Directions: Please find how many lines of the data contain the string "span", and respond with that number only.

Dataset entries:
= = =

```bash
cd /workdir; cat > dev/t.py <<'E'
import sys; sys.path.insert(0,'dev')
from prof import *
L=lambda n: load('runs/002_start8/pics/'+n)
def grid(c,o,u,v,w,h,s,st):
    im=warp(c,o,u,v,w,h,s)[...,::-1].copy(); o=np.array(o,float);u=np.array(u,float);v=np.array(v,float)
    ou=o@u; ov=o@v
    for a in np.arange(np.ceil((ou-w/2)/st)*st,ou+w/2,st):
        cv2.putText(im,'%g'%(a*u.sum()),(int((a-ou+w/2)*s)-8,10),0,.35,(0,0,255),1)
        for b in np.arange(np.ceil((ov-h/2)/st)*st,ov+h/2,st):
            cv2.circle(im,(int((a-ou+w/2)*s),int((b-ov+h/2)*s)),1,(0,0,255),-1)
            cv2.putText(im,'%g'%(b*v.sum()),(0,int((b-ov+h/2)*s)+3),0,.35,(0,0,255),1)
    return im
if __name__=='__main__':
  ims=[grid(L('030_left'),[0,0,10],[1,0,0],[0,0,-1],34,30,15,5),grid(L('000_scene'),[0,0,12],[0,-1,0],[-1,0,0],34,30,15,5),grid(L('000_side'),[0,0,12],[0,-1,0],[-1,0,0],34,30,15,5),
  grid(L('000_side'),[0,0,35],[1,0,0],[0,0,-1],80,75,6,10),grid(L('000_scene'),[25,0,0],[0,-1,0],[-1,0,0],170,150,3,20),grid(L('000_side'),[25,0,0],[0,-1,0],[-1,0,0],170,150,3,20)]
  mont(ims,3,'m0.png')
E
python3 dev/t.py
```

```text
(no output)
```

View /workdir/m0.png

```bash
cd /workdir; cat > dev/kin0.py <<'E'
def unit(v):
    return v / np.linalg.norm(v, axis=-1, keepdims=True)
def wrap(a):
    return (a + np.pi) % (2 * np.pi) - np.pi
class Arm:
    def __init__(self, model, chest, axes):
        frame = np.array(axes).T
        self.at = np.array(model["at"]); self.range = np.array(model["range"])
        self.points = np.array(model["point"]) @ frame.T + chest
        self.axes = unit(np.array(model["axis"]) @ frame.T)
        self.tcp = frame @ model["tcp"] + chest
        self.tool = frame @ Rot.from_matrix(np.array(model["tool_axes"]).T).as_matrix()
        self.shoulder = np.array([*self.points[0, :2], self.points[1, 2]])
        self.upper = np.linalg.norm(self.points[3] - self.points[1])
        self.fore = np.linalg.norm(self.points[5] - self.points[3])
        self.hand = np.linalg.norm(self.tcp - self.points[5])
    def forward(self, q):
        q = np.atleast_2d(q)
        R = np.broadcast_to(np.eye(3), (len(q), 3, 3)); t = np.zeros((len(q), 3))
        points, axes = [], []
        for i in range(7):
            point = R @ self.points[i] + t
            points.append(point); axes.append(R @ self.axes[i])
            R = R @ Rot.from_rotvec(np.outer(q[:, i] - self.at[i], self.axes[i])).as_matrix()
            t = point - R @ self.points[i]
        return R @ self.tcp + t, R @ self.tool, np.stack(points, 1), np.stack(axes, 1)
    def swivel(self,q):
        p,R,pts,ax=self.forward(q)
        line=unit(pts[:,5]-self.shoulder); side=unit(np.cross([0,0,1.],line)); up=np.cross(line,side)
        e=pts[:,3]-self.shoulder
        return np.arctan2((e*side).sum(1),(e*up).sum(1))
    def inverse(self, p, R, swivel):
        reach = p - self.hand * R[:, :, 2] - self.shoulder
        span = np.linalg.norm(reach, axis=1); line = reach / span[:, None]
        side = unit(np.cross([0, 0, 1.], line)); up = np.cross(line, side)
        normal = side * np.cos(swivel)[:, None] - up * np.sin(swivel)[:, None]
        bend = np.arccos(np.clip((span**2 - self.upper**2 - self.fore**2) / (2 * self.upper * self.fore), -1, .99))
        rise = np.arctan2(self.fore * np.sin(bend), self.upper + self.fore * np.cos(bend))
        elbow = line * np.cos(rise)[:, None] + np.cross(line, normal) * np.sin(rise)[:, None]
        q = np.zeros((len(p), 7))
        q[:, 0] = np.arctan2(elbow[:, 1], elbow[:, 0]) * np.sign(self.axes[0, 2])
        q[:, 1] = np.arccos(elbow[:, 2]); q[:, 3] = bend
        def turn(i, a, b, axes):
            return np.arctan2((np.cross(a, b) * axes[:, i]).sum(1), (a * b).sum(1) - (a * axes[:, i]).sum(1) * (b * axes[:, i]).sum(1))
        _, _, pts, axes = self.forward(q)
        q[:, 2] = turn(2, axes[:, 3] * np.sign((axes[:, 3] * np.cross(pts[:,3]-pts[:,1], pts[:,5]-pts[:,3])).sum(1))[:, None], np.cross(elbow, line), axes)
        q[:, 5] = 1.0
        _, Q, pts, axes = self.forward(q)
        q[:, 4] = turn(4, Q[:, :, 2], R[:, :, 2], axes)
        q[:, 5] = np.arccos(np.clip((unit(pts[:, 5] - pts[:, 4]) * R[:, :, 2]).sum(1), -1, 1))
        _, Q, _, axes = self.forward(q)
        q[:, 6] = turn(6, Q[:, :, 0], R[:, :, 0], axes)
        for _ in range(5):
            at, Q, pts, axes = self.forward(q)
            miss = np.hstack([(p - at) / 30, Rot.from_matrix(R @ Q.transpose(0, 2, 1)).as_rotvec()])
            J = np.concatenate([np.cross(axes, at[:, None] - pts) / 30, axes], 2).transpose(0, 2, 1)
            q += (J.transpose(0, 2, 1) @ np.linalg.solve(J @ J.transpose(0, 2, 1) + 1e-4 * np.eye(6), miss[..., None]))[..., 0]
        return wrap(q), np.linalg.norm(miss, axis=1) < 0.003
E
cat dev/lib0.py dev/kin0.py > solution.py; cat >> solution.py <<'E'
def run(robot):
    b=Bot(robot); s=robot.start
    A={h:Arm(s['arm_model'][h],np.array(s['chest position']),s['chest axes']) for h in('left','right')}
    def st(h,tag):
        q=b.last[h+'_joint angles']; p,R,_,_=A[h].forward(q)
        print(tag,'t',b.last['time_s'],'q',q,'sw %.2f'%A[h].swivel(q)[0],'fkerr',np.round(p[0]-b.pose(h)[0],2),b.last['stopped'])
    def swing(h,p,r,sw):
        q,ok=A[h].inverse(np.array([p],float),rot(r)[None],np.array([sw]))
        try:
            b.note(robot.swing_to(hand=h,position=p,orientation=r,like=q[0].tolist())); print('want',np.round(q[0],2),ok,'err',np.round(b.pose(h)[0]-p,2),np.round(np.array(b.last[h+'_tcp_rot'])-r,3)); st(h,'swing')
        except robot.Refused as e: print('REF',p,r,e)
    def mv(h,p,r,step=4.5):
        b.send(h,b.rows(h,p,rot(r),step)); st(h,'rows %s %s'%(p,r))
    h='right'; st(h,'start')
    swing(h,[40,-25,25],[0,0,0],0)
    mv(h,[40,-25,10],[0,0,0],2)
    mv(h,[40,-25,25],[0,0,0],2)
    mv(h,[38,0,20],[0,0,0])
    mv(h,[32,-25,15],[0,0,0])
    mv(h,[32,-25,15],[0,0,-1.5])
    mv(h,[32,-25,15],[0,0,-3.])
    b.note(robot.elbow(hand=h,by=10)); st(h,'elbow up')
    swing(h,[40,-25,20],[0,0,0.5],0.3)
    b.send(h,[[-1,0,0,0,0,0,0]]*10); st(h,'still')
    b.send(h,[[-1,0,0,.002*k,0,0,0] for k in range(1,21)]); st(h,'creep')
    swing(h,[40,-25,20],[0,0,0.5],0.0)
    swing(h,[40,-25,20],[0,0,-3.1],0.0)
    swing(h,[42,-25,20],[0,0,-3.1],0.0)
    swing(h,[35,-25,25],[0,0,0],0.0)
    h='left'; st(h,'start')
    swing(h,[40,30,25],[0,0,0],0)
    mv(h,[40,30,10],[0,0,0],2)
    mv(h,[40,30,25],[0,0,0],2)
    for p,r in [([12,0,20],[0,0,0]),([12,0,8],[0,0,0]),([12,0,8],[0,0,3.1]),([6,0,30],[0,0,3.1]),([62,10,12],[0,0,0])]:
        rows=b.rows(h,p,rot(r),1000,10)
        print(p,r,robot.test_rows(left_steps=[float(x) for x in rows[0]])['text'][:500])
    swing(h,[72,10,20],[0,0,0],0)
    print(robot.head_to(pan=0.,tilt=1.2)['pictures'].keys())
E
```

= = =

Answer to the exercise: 2